1990 concert tour by David Bowie

The Sound+Vision Tour was a 1990 concert tour by the English musician David Bowie that was billed as a greatest hits tour in which Bowie would retire his back catalogue of hit songs from live performance. The tour opened at the Colisée de Québec in Quebec City, Canada on 4 March 1990 before reaching its conclusion at the River Plate Stadium in Buenos Aires, Argentina on 29 September 1990, spanning five continents in seven months. The concert tour surpassed Bowie's previous Serious Moonlight (1983) and Glass Spider (1987) tours' statistics by visiting 27 countries with 108 performances.

==Tour history==
Bowie's previous Glass Spider Tour and two most recent albums (Tonight (1984) and Never Let Me Down (1987)) had all been critically dismissed, and Bowie was looking for a way to rejuvenate himself artistically. To this end, Bowie wanted to avoid having to play his old hits live forever, and used the release of the Sound + Vision box set as the impetus for a tour, despite having no new material recorded. Bowie took a break from his band Tin Machine for "Sound+Vision", telling the band he was contractually obligated to do the tour. He invited fellow Tin Machine guitarist Reeves Gabrels to tour with him, but Gabrels declined, and instead suggested Adrian Belew, with whom both Gabrels and Bowie had worked previously. Gabrels called Belew and said “'I have this friend who is going on tour, and he needs a guitar player. He asked me and I can’t do it, but I thought you might want to do it,' and I put David on the phone."

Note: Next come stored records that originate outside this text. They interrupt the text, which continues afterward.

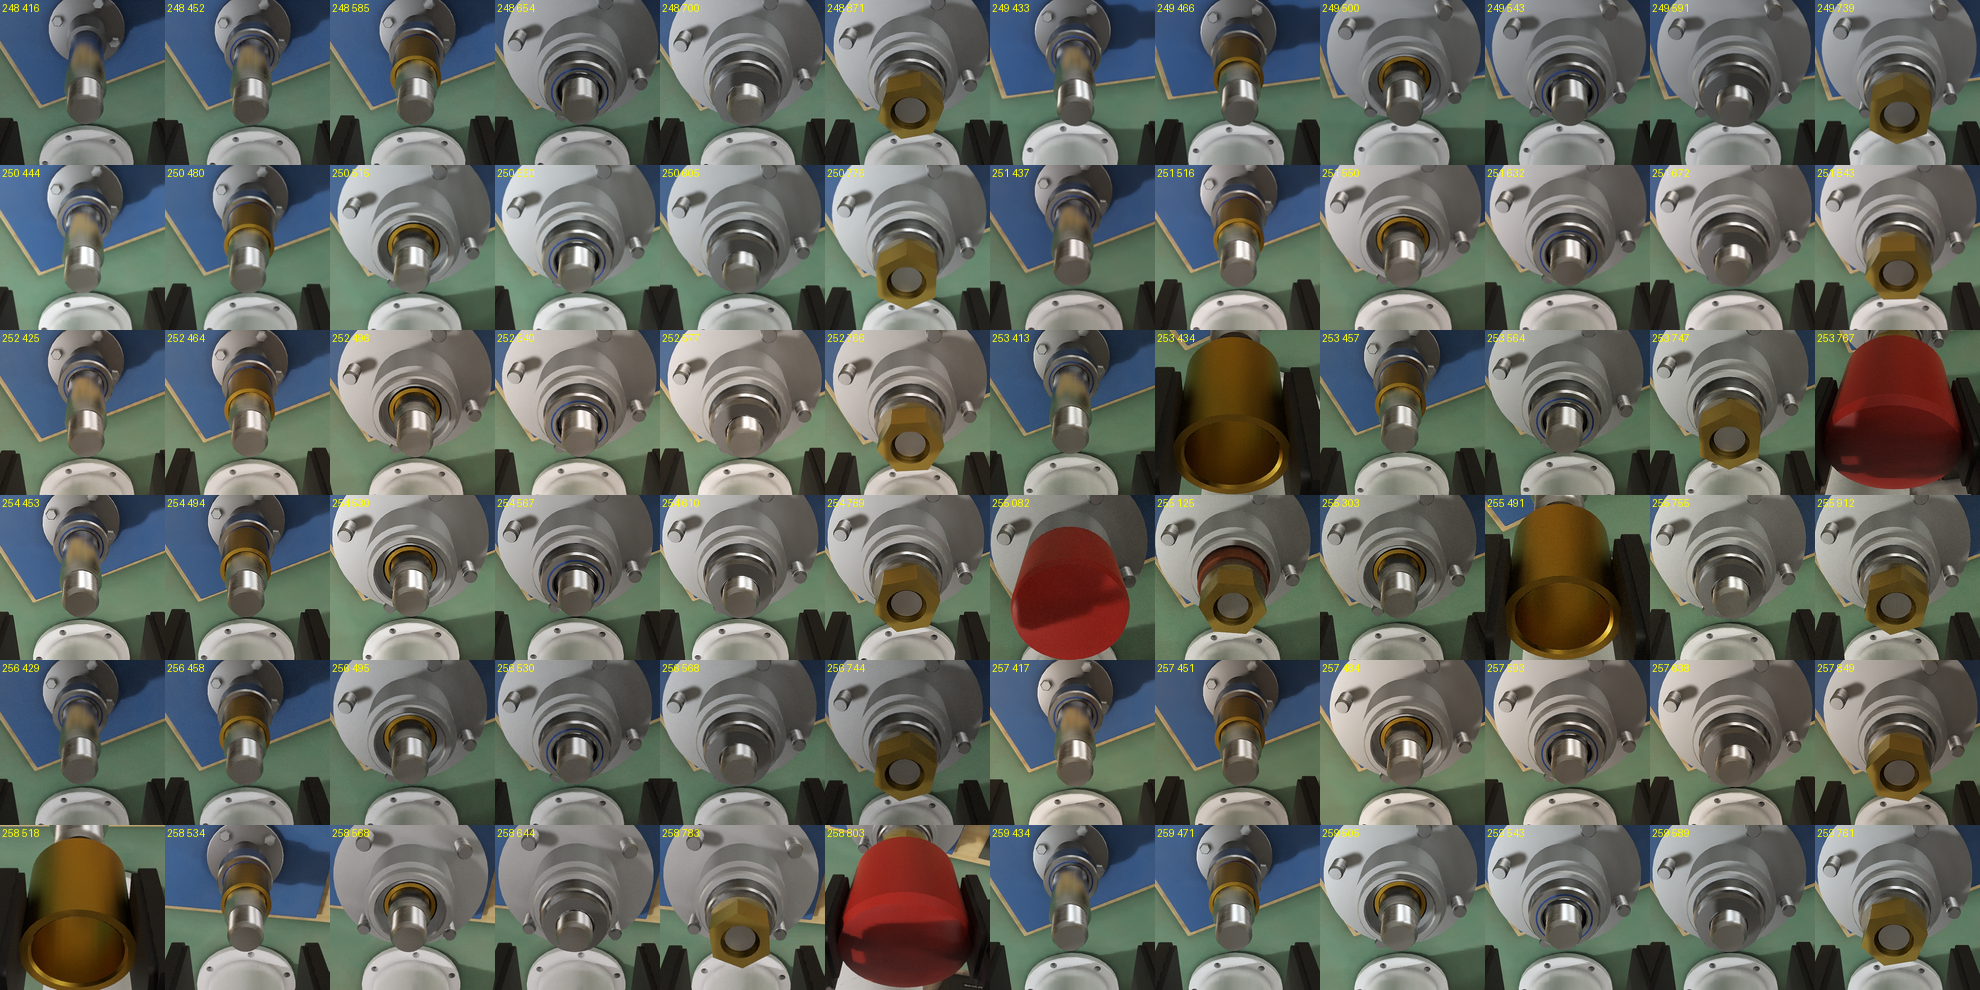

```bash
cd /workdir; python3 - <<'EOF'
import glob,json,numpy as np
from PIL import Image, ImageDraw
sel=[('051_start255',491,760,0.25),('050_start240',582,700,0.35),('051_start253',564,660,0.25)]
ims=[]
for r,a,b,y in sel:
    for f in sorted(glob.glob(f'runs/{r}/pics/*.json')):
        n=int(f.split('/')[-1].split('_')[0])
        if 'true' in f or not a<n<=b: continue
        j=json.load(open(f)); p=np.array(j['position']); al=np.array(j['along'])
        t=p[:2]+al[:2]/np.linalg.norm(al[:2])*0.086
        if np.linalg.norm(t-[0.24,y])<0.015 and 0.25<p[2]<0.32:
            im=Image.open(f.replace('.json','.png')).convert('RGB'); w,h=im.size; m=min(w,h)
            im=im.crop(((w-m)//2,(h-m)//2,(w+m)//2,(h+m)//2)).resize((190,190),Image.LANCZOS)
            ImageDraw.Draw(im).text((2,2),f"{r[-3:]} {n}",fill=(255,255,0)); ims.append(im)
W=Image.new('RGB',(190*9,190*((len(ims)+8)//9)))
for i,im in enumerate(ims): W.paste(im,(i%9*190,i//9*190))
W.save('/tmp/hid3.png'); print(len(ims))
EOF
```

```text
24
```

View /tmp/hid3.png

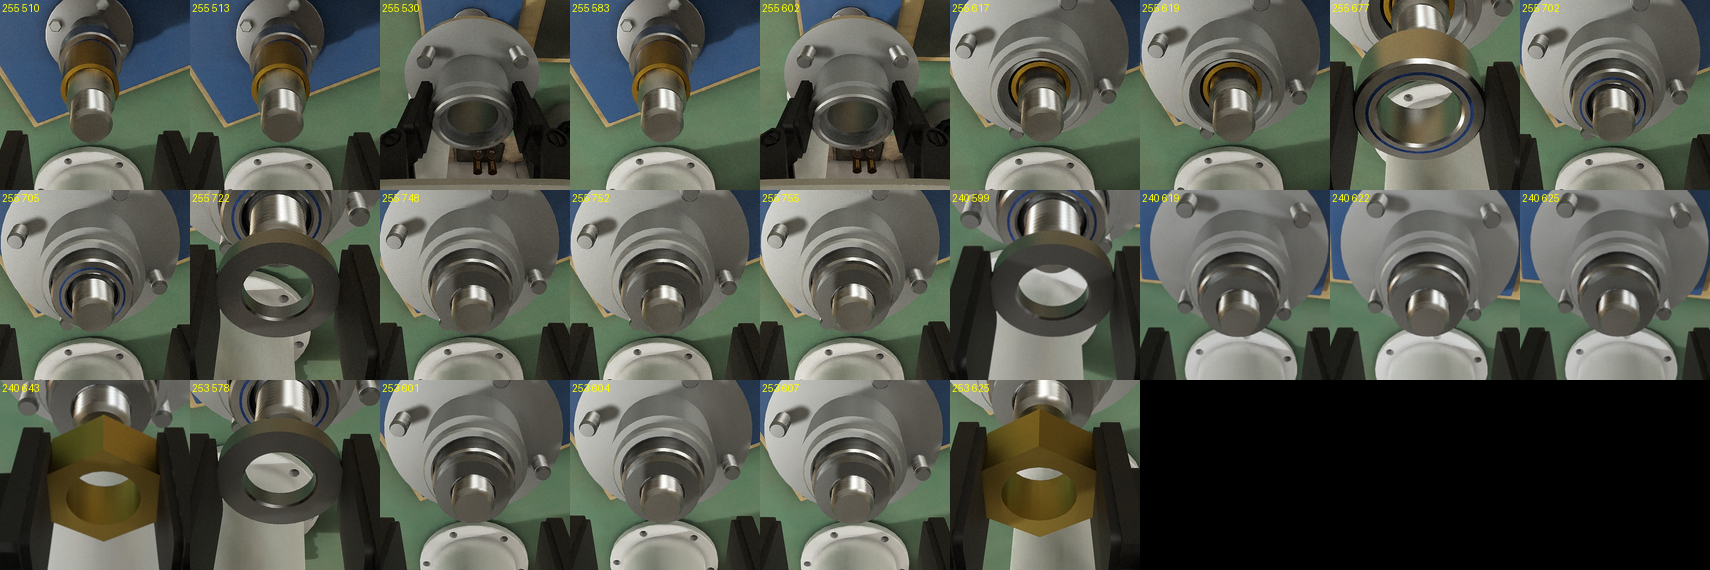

It was stated that Bowie would never perform these greatest hits on tour again. Bowie said "knowing I won't ever have those songs to rely on again spurs me to keep doing new things, which is good for an artist," and later, "I have no intentions of parroting my own songs, which is what it ends up being after you've been doing it for 20 years. You can't do it with any more enthusiasm. I don't care who you are, you get to the point where you don't like singing the song anymore."

Bowie looked forward to retiring his old hits, saying "It's time to put about 30 or 40 songs to bed and it's my intention that this will be the last time I'll ever do those songs completely, because if I want to make a break from what I've done up until now, I've got to make it concise and not have it as a habit to drop back into. It's so easy to kind of keep going on and saying, well, you can rely on those songs, you can rely on that to have a career or something, and I'm not sure I want that."

He would state in another contemporary interview that "I want to finish off that old phase and start again. By the time I'm in my later forties, I will have built up a whole new repertoire."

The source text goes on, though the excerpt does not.